Publications

Publication details [#32035]

Huang, Ruoze. 2020. Exploring the Origin of the Chinese Language: Zhang Binglin’s translation of Herbert Spencer’s evolutionary theory of language. In St. André, James, ed. Translation and Time: migration, culture, and identity (Translation Studies). Kent, OH: Kent State University Press.
Publication type
Article in jnl/bk
Publication language
English
Source language
Target language
Person as a subject

Abstract

This chapter seeks to capture the moment at the turn of the twentieth century when a Chinese historicist met a British evolutionist in language. From the 1890s onward there was a burgeoning call for language reform among the Chinese pioneers. In order to counterbalance the appeal of alphabetic writing, Zhang Binglin serialized the Chinese translation of Herbert Spencer’s “Progress: Its Law and Cause” in the reformist journal Free Expression (Changyan bao 昌言報) in 1898. Inspired by the British theorist’s idea that progress means “a change from the homogeneous to the heterogeneous,” Zhang Binglin attempted in the translation to trace the uninterrupted development of the Chinese language.

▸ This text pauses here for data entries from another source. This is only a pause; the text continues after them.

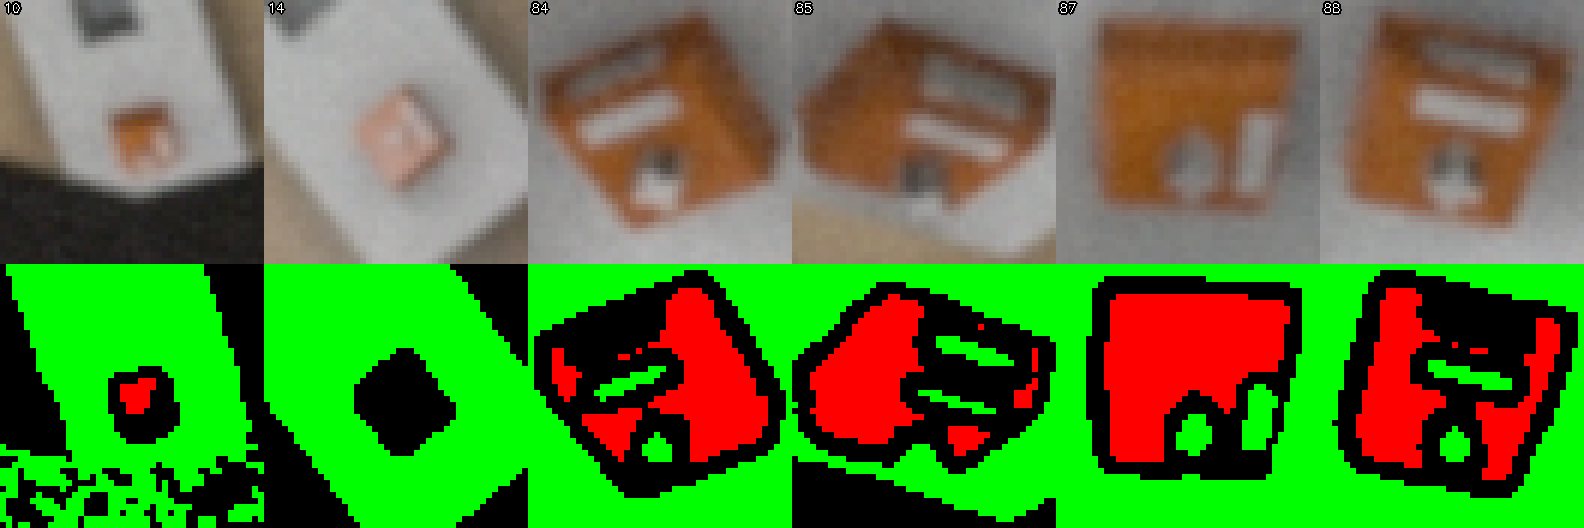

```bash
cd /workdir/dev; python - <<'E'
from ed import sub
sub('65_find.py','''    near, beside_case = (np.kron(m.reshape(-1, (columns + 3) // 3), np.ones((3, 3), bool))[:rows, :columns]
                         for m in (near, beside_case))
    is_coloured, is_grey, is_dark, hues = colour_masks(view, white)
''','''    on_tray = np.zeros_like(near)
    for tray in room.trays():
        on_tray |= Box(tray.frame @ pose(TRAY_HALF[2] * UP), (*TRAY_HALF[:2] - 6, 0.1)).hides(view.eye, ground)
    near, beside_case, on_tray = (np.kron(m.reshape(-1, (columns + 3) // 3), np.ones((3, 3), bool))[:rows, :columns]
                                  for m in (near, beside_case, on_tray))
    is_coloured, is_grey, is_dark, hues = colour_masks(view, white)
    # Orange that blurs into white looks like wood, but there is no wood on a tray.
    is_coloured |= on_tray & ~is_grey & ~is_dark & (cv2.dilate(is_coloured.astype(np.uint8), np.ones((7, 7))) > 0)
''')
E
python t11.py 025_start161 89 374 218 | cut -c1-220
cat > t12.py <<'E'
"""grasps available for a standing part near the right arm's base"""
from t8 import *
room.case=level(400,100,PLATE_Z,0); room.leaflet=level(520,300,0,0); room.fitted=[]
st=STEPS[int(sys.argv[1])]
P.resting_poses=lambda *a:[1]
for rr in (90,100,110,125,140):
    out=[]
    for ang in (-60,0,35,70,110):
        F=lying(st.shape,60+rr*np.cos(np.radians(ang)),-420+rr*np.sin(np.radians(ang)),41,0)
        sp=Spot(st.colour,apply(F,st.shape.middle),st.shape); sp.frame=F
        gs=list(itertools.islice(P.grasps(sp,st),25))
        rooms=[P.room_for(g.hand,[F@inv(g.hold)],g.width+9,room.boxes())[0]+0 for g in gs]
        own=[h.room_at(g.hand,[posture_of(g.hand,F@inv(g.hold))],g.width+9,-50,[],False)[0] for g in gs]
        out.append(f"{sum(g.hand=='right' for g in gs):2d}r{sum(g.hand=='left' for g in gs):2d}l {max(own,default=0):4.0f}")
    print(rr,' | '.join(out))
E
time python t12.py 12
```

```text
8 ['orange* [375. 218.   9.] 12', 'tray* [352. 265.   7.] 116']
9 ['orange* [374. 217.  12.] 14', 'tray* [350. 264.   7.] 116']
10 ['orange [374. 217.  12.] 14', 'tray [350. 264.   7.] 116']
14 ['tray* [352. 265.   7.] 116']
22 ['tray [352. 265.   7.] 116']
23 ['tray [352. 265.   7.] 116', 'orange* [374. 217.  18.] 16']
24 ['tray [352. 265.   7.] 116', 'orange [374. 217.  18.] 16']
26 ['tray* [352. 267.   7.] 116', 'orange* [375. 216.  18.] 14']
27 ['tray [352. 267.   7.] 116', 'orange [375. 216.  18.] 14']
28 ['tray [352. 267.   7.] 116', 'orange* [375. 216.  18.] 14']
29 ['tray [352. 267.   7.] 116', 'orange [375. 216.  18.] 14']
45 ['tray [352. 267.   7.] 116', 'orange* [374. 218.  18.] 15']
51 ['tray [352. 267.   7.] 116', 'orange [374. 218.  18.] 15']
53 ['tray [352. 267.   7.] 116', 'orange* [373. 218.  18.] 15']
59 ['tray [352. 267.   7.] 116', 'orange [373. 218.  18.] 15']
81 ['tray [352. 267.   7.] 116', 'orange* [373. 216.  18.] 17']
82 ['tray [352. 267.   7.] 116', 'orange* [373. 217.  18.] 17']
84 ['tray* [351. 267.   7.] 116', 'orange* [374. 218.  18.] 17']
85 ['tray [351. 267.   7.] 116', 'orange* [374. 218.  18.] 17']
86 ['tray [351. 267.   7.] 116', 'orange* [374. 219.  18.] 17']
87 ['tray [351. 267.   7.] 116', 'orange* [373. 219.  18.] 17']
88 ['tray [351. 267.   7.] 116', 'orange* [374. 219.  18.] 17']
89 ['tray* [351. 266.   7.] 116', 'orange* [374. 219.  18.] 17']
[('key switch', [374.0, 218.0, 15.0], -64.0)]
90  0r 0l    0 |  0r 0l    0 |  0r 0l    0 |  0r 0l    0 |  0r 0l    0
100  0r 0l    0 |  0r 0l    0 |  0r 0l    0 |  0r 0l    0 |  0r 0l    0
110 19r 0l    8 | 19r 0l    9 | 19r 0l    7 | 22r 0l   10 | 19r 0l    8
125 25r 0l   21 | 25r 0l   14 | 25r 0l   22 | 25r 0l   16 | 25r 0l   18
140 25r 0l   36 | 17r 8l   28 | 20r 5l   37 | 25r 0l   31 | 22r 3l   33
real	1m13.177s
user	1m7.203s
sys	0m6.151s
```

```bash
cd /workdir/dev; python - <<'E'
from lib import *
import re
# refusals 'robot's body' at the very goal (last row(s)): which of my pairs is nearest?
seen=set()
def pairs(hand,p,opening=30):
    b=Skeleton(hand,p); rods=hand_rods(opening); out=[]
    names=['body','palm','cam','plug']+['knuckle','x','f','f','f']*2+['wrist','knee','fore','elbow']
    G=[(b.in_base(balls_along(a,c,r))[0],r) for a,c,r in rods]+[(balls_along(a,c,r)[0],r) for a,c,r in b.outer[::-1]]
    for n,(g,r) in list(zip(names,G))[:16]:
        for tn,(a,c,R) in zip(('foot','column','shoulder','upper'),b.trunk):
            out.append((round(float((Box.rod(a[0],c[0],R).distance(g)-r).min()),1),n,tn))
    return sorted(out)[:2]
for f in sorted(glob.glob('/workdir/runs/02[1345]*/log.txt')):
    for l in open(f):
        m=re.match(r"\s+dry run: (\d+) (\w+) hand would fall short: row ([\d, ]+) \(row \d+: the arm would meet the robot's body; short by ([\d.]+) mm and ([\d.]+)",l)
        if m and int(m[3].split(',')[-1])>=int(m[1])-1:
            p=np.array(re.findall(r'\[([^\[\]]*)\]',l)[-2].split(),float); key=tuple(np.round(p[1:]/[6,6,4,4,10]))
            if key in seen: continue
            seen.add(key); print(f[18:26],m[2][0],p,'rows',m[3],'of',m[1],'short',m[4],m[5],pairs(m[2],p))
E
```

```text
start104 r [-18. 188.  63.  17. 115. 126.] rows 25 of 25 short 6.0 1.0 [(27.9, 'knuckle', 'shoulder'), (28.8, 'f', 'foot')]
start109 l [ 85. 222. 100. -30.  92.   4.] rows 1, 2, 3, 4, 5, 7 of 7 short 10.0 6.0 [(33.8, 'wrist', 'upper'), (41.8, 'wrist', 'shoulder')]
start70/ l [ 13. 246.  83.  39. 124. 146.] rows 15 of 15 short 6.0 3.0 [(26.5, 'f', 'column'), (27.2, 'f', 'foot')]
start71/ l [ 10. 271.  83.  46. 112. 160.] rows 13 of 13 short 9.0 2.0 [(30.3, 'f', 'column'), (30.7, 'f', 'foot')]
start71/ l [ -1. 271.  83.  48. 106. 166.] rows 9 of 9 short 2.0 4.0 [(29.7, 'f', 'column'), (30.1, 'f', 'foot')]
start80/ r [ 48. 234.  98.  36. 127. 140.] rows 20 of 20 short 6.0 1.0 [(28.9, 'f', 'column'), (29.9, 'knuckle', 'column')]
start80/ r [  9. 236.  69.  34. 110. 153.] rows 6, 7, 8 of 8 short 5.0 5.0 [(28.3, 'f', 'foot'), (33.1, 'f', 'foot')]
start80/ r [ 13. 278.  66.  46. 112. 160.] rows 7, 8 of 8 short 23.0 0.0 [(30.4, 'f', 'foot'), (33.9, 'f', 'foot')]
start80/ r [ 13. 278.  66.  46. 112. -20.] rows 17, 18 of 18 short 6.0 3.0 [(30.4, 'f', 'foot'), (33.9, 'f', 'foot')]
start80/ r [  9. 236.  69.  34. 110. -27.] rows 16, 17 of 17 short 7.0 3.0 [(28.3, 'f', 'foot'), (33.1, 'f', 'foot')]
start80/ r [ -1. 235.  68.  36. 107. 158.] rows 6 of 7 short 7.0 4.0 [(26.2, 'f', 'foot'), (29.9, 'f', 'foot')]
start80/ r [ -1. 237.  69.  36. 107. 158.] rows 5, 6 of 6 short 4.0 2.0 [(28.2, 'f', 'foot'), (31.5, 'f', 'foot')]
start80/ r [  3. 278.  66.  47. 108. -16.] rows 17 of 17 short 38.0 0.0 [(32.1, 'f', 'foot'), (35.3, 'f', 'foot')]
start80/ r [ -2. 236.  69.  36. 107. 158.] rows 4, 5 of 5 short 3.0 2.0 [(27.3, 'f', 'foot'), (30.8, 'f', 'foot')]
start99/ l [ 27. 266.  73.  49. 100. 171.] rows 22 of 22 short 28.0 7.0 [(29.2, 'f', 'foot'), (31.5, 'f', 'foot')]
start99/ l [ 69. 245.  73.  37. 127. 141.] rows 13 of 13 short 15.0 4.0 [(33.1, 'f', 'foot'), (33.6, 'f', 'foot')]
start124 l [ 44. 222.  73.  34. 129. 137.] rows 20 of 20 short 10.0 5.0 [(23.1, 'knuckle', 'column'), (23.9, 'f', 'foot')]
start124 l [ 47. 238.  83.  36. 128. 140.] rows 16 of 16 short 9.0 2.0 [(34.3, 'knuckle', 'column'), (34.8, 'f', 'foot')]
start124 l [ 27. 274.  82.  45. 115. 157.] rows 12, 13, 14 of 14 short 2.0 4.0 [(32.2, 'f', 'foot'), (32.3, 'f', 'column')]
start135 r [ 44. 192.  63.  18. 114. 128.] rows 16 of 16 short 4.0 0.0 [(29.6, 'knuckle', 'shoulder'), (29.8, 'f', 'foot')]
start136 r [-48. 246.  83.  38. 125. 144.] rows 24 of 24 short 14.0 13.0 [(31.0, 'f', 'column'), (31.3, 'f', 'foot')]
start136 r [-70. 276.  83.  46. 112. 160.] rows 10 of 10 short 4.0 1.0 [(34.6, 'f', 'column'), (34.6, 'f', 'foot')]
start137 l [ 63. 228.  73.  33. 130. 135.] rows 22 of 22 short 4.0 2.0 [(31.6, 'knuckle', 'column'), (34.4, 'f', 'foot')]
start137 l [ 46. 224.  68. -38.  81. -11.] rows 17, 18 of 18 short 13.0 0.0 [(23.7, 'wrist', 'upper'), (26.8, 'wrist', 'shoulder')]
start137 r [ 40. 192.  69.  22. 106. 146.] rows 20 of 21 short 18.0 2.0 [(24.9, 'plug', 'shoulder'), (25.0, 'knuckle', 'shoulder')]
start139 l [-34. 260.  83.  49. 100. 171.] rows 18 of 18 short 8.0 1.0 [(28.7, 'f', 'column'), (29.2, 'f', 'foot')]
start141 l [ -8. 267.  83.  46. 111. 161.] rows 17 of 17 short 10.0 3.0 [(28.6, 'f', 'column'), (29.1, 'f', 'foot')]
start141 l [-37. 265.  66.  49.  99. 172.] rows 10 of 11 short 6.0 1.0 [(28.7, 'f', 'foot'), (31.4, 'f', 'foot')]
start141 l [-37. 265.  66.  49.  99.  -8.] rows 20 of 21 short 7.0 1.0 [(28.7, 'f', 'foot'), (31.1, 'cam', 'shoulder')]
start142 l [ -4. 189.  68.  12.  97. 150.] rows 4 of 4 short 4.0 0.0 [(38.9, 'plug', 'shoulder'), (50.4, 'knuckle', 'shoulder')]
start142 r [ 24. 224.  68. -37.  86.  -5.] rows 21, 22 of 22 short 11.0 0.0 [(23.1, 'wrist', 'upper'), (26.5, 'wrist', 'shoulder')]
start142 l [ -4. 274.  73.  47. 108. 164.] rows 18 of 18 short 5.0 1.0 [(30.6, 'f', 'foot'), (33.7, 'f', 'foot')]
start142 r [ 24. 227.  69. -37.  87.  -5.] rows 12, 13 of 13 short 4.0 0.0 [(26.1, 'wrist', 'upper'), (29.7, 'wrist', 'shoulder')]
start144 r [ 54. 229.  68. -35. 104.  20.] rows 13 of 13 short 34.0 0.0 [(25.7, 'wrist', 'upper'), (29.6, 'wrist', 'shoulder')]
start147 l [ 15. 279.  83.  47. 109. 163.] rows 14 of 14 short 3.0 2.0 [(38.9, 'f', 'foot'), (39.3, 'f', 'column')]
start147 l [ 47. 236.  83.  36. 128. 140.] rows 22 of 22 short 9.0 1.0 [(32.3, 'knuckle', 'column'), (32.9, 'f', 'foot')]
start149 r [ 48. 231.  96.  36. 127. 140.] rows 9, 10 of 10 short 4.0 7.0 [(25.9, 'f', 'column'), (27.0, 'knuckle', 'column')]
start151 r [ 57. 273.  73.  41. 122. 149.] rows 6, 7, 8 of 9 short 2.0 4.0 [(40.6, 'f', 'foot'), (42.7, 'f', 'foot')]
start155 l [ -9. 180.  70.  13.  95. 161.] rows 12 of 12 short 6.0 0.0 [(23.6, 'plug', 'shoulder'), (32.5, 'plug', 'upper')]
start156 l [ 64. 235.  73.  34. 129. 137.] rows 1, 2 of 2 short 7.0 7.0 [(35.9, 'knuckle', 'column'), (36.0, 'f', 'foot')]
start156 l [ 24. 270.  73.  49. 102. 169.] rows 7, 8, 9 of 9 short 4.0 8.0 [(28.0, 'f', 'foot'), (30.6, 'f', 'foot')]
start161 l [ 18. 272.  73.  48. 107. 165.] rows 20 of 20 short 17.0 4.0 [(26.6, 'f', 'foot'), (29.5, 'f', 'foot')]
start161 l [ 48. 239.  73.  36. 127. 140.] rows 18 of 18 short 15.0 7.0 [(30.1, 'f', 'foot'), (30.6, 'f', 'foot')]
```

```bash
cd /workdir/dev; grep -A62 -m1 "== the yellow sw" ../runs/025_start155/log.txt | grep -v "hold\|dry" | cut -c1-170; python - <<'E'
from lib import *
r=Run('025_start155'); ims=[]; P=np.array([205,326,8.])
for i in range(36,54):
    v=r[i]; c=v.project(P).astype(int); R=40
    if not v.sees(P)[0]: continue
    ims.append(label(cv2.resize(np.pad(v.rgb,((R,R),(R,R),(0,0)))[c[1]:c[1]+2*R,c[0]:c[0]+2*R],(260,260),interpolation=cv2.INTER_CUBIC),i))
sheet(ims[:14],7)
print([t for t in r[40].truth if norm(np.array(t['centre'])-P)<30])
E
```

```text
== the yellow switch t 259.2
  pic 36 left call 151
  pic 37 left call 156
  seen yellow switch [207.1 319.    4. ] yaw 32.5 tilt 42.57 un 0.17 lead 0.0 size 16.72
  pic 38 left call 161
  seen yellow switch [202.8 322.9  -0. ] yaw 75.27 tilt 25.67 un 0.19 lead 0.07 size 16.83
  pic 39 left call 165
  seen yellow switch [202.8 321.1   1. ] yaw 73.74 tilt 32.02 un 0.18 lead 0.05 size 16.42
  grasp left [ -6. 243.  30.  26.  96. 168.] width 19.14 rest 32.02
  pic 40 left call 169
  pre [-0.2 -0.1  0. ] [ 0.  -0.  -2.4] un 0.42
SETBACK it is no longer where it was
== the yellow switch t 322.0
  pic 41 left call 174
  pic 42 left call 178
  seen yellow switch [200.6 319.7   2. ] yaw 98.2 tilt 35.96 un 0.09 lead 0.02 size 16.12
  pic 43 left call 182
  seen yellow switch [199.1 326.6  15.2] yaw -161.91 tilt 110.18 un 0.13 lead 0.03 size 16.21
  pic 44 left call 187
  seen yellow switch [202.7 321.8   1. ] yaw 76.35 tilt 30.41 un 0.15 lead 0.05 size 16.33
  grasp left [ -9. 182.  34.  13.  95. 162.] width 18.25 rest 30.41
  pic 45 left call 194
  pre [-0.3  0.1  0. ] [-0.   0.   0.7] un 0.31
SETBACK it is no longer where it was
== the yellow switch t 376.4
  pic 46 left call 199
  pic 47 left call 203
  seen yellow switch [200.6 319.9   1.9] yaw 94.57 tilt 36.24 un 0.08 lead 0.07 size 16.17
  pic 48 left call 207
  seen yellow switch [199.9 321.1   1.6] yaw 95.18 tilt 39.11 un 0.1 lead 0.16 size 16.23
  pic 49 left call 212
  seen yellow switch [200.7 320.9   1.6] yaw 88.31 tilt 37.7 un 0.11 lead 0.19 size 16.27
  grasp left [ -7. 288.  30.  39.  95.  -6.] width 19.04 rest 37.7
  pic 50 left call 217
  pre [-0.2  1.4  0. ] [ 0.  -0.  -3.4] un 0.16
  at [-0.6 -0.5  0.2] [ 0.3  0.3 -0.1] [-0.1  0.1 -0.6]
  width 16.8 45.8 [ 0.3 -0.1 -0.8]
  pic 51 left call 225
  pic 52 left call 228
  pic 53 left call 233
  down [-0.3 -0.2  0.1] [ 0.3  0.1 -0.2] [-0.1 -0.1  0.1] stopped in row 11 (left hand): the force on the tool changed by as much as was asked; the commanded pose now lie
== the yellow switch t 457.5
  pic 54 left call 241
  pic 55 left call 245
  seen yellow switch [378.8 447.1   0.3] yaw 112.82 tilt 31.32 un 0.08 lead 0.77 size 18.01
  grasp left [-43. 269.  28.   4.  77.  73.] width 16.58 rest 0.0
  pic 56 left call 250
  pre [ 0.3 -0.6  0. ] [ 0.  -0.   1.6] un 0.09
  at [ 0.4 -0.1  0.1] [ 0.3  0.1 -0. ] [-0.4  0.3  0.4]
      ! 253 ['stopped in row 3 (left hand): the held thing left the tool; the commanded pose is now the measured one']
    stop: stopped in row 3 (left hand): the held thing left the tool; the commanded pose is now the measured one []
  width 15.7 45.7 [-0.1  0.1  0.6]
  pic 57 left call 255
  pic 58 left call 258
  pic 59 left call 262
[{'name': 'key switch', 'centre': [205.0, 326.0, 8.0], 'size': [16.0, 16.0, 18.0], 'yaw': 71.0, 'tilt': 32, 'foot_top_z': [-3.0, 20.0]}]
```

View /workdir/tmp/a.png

He identified the expression of feelings as the origin of language, placed the Western grammatical framework into traditional Chinese terminology, and, above all, looked for the common “ancestral words” that supposedly sustained the development of the classical Chinese language. Spencer’s imprint upon Zhang Binglin was such that it persisted in Zhang’s exploration of the origin of Chinese through his later enterprises, both cultural and political. Altogether, it showcases how the discourse of evolutionism was borrowed and bifurcated toward the making of modernity in China.